We waited until this house for children. Each house has been in a nicer area (the East End house I had a prostitute throw a brick threw my window to try and break in but thankfully she was too wasted to steal anything). Now we live in a lovely village with a real community spirit and great access amenities. Sometimes living here feels like being on holiday.

In short, earn well, save hard and make sacrifices, marry someone who can also contribute financially and buy somewhere that needs work.

nettie434 · 11/05/2020 17:16

Just had to say that £3 million lodge you linked to is SO horribly decorated. Someone's bought a beautiful historic property and put in a neon disco suburban nightclub room and a room full of Union Jack cushions. I'd guess that one isn't inherited money.

It is garish PetraRabbit but the garden is wonderful.

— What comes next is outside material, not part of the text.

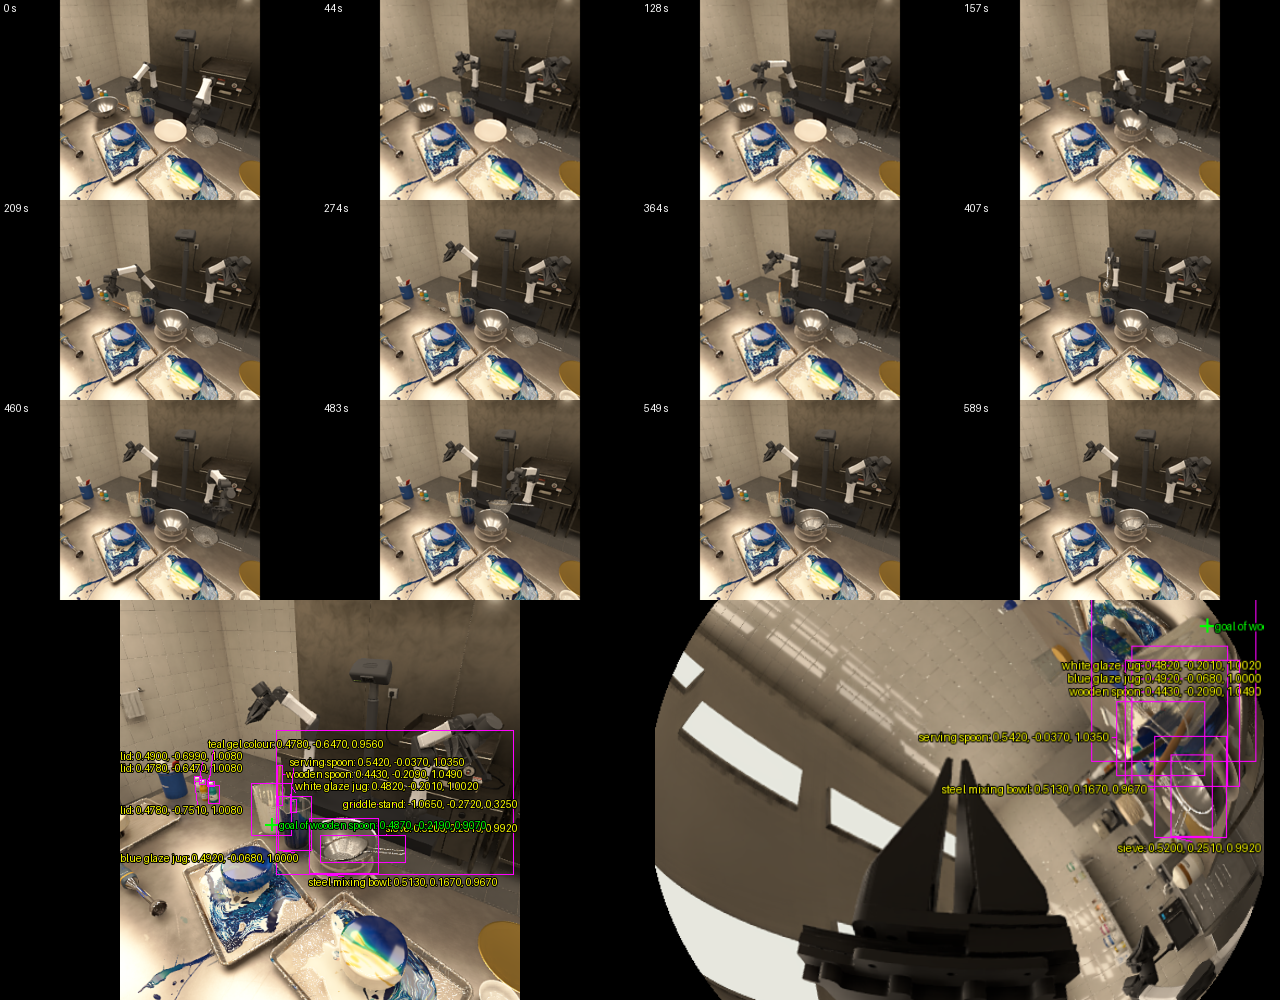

Can't contribute at all in terms of owning a character house but while an inheritance and/or a well paid job clearly help, I am struck (and impressed By the number of people doing up houses or determinedly overpaying mortgages.

Xenia · 11/05/2020 18:32

Yes over paying was something we did. Even with the two buy to lose (I call them) flats in the 1980s which reduced about 50% in value and on which I had a 13% uinterest rate fix for 10 years (not much use when interest rates went right down to 8%) we paid the entirety of the loan off and then the mortgage on our third property - our last family house so when we came to buy in 1997 we had no mortgage at all and sold all 3 properties albeit for losses. As we were in a property slump/crash we were able to get this current house a bit cheaper £850k provided we exchanged in 7 days - I paid our solicitor about 5x the normal price and she was able to do it that quickly. Our mortgage was £500k (and we had the £350k saved from the 3 properties by then unmortgaged which we sold in 1996/7). By the way we put in at least 100 hours of work on the flats every year - I spent hours painting walls and the like - which actually with 3 very small children at weekends was the easy side of things compared to your weekend shift with the baby, toddler and 4 year old!

Then we moved here 1997 with a 10 year mortgage only albeit later that changed as we divorced etc. Also even on this house we bought in 1997 I have never made a single change to it and we used the children's savings (now paid back) and every last penny including all savings to be able to buy it. Actually I did buy an office to be fitted in it - the desk etc but other than that it is as we bought it in 1997 as no money for that kind of thing - same carpets etc BUT I like it and would rather spend my money on other things rather than a new kitchen or bathroom.